Published 14 Mar 2024 in cs.DC and cs.LG

Abstract: Effective attention modules have played a crucial role in the success of Transformer-based LLMs, but the quadratic time and memory complexities of these attention modules also pose a challenge when processing long sequences. One potential solution for the long sequence problem is to utilize distributed clusters to parallelize the computation of attention modules across multiple devices (e.g., GPUs). However, adopting a distributed approach inevitably introduces extra memory overheads to store local attention results and incurs additional communication costs to aggregate local results into global ones. In this paper, we propose a distributed attention framework named ``BurstAttention'' to optimize memory access and communication operations at both the global cluster and local device levels. In our experiments, we compare BurstAttention with other competitive distributed attention solutions for long sequence processing. The experimental results under different length settings demonstrate that BurstAttention offers significant advantages for processing long sequences compared with these competitive baselines, reducing 40% communication overheads and achieving 1.37 X speedup during training 128K sequence length on 32 X A100.

An Overview of BurstAttention: Addressing Long Sequence Processing in Distributed LLM Architectures

Introduction

The research paper titled "BurstAttention: An Efficient Distributed Attention Framework for Extremely Long Sequences" presents a novel approach to overcoming the computational inefficiencies of attention mechanisms in Transformer-based LLMs when processing extremely long sequences. The authors propose BurstAttention, a distributed attention framework designed to optimize memory access and communication operations across distributed computing clusters.

Problem Statement

Transformer architectures, despite their undeniable success in shaping the landscape of LLMs, are plagued by the quadratic time and memory complexities of their attention modules, posing significant challenges when dealing with long sequences. Existing solutions like FlashAttention and RingAttention provided improvements, yet each tackled separate bottlenecks, and their applicability in a distributed setting remained constrained due to memory overheads and communication costs.

Methodology

BurstAttention integrates and enhances concepts from previous methods, aiming to leverage both the distributed cluster capabilities and the single-device efficiencies. The framework undertakes a two-step partitioning strategy:

  1. Inter-Device Partitioning: Sequences are divided across multiple devices (e.g., GPUs) such that only local attention calculations are performed at each device, substantially reducing memory usage.
  2. Intra-Device Partitioning: Further splits subsequences into smaller tiles within each device to harness the high-speed SRAM, thus minimizing dependence on slower high-bandwidth memory, optimizing local attention computation.

The framework introduces:

  • Global Attention Optimization (GAO): Eschews high memory overhead by dynamically accumulating local results in lieu of storing them persistently by employing online softmax, which helps manage global aggregation effectively.
  • Local Attention Optimization (LAO): Utilizes SRAM's bandwidth to expedite block-wise computations within local attention scopes and exploits data buffers to overlap communication with computation processes.

Results

Through comprehensive experimentation, BurstAttention achieves significant improvements over existing distributed attention solutions across varying sequence lengths and model sizes.

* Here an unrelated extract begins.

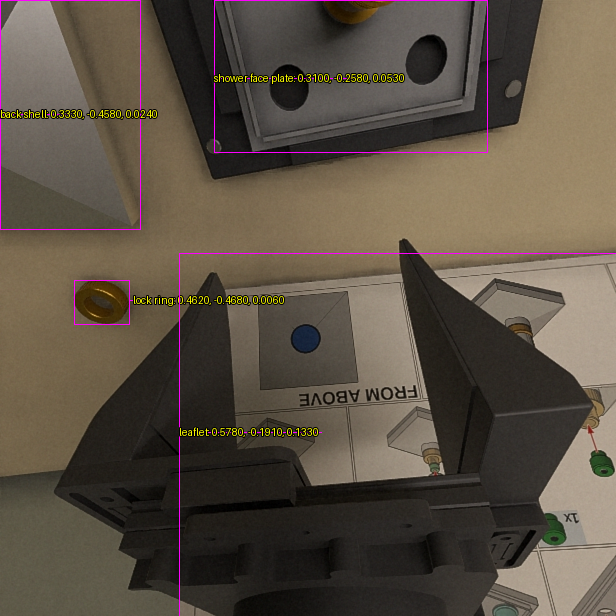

For instance, the proposed framework claimed a 1.37x speedup and reduced communication overheads by 40% during the training of sequences 128K in length on nodes with 32 A100 GPUs, when compared to tensor parallelism coupled with FlashAttention.

Inference Latency: BurstAttention effectively reduced first-token latency in LLaMA models and supported longer sequences compared to competitors, proving more efficient in practical applications where long sequences are common.

Training Performance: The method exhibited nearly 2.0x speedup relative to baselines for sequences beyond 128K, without sacrificing per-unit performance, owing to efficient memory management and overlapping computations.

Implications and Future Work

Practical Implications: The reduction in computational overhead paves the way for real-time AI applications like chatbots and language generation systems, where rapid processing of extensive user input is crucial.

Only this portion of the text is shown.